4. Value for Money & Budgetary Transparency

B&NES is facing a budget crisis yet continues to spend an excessive amount on the LN initiative, while slashing funding for bus services that need subsidies: 

  • B&NES has already spent over £1.8m on LNs - mostly on consultancy fees - and nearly £50,000 on legal fees alone

  • B&NES has budgeted over £2.5m for LNs from Council funds, with more required for maintenance; costs have spiralled since 2021

  • Since January 2024 trial costs have been excessive - such as £300,000 for the trial for New Sydney Place - with B&NES providing a proportion in match funding 

  • If legal challenges succeed or trials fail, B&NES may need to return grant funding already spent to WECA, risking a substantial budget shortfall and cuts to essential services

  • The approval of a WECA grant does not mean this money has to be spent on a bus gate - spending money on schemes that are objectively unsound would constitute a misuse of public money


Our community supports reducing car travel, pollution, and congestion, and increasing active travel and public transport use. A bus gate achieves none of these aims but will negatively affect thousands of Bath residents, cutting close communities in two with an invisible wall, for no credible benefit. These measures will worsen the daily lives and health of the very community the LN was supposed to help - the more disadvantaged residents of Snow Hill and London Road. The plans are nonsensical, inequitable and put the public at risk. 

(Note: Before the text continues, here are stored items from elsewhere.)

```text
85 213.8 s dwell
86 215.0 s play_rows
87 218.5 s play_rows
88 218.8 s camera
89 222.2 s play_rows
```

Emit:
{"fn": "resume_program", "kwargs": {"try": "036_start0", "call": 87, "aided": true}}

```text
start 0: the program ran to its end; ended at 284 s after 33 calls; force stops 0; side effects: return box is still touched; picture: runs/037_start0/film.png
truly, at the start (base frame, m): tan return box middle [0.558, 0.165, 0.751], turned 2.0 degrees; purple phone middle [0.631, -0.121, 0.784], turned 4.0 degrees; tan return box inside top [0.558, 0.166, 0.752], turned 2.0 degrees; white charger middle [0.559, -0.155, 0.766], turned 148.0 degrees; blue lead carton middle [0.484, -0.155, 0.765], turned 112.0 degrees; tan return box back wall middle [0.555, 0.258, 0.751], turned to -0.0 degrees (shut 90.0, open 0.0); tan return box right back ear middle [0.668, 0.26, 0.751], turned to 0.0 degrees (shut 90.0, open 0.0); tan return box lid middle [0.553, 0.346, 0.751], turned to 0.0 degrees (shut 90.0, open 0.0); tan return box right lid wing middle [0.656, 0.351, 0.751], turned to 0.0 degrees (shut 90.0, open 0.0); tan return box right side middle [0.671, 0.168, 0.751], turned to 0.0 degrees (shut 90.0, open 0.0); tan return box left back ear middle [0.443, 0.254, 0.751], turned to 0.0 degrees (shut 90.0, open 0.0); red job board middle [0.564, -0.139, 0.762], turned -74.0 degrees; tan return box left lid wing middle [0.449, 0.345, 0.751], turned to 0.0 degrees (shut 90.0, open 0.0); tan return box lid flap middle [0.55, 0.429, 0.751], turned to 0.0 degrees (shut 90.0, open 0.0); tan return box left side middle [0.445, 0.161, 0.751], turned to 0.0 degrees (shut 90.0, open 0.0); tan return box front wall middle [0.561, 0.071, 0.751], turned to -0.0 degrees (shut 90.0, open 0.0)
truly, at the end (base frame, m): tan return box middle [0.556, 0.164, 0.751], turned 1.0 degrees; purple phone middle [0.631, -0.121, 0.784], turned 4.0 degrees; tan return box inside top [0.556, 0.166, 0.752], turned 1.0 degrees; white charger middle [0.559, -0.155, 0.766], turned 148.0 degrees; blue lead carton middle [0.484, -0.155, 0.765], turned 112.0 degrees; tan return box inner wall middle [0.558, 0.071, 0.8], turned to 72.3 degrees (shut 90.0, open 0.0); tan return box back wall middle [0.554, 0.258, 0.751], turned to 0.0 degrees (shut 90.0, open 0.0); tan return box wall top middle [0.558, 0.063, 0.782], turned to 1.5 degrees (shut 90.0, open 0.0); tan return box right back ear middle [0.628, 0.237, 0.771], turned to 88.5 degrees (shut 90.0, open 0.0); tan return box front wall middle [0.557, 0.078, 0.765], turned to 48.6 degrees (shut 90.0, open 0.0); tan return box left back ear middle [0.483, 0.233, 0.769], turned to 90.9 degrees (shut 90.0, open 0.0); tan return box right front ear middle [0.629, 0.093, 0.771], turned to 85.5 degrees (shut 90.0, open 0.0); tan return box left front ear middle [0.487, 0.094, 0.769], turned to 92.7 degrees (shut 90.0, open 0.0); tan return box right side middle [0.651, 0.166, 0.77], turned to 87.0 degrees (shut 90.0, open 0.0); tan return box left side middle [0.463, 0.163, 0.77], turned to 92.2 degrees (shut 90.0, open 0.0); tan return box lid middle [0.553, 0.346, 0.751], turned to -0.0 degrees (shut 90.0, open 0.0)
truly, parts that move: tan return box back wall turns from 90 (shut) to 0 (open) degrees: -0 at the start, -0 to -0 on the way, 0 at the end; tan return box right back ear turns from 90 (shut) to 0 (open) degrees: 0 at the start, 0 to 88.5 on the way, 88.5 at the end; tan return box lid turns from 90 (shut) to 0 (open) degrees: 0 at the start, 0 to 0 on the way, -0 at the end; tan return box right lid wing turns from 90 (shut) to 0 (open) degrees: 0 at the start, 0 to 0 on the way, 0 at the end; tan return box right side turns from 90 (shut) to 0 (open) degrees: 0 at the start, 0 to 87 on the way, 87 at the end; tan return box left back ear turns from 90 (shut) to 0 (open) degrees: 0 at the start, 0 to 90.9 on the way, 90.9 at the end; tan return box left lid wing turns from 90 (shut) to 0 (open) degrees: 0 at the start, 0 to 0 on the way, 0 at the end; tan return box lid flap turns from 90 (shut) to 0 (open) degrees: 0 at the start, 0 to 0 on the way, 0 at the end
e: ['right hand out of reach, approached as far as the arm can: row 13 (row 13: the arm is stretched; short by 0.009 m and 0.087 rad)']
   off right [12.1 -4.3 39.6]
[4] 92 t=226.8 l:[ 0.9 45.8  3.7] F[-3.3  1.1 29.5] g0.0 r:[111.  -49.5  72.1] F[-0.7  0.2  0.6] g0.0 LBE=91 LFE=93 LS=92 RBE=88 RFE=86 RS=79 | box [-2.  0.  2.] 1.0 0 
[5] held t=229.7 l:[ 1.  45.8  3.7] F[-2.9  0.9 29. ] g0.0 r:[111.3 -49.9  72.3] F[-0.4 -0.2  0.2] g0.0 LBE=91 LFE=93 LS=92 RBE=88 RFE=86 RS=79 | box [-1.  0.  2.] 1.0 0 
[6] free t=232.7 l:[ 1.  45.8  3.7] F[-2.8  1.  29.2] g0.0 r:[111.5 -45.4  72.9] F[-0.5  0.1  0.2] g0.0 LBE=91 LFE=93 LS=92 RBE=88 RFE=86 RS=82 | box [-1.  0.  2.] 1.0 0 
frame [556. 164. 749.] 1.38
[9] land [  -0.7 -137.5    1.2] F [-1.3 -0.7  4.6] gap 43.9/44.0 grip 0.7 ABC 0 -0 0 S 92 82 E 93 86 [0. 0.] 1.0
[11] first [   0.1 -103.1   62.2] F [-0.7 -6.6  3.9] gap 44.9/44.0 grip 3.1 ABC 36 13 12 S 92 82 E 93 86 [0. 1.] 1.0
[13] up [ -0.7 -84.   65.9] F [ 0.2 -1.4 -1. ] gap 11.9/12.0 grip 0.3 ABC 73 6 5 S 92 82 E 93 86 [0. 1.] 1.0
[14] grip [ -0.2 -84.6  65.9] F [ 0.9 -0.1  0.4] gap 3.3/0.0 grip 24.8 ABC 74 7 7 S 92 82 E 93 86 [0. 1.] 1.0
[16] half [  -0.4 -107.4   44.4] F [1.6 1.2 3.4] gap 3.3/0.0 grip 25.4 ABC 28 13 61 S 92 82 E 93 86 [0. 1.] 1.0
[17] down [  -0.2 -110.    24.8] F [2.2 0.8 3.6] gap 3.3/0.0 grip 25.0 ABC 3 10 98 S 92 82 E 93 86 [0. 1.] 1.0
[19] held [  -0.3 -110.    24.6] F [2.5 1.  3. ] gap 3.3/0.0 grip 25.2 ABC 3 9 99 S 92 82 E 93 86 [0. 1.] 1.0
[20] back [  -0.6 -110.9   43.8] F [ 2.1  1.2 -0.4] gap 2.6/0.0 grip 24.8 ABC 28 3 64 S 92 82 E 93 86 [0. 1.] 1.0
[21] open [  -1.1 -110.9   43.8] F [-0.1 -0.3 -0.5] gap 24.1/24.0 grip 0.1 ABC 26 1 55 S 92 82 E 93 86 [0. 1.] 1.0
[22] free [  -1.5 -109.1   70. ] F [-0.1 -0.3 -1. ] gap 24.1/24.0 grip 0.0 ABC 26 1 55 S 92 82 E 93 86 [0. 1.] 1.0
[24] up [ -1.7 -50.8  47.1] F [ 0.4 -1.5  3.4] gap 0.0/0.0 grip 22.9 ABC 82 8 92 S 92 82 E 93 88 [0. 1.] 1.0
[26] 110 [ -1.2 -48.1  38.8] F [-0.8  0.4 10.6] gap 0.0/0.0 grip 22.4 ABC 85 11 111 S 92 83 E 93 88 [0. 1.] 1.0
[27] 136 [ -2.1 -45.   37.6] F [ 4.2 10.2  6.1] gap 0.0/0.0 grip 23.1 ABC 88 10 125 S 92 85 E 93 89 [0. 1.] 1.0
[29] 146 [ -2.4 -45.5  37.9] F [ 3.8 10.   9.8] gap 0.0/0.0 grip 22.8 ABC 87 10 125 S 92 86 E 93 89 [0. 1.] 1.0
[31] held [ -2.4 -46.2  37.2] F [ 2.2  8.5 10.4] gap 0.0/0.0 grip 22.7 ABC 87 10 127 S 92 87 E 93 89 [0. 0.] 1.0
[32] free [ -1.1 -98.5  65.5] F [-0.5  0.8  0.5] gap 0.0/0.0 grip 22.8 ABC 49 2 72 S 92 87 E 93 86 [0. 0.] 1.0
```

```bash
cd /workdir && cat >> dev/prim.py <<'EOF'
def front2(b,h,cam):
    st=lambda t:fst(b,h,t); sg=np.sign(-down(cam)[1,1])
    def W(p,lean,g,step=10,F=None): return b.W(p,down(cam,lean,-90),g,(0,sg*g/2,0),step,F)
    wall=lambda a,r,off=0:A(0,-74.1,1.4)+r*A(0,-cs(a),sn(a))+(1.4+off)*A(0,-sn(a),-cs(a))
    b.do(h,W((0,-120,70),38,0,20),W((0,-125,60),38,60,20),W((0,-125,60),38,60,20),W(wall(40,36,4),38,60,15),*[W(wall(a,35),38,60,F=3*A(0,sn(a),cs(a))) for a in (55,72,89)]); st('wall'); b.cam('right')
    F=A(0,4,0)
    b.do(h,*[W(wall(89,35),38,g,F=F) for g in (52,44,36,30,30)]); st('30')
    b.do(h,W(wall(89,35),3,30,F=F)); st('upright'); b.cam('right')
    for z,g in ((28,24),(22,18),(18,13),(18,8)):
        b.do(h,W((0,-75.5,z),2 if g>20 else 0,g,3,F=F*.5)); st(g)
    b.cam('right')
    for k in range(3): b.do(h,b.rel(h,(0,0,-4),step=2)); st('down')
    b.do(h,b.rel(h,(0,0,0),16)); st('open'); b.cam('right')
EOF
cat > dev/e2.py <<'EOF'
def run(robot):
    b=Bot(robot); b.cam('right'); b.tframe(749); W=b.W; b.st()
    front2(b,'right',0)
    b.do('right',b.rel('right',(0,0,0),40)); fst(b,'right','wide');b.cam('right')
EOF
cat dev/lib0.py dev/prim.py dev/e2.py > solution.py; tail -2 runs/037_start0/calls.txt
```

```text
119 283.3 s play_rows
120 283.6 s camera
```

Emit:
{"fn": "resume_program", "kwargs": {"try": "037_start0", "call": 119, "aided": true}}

Council officers and elected officials have a legal duty to ensure that Due Process is properly followed for Council Decisions. Cabinet should properly assess contentious plans that affect two or more wards, as these plans clearly do. Ultimately, Cabinet, not an individual councillor, is in control and responsible for the Decisions the Council makes. 

We therefore urgently request a meeting with those legally accountable for the Walcot LN, including the CEO, CFO, Monitoring Officer, Council Leader, Councillors making LN Decisions, and the Councillors of the immediately affected wards of Walcot, Lambridge, and Lansdown.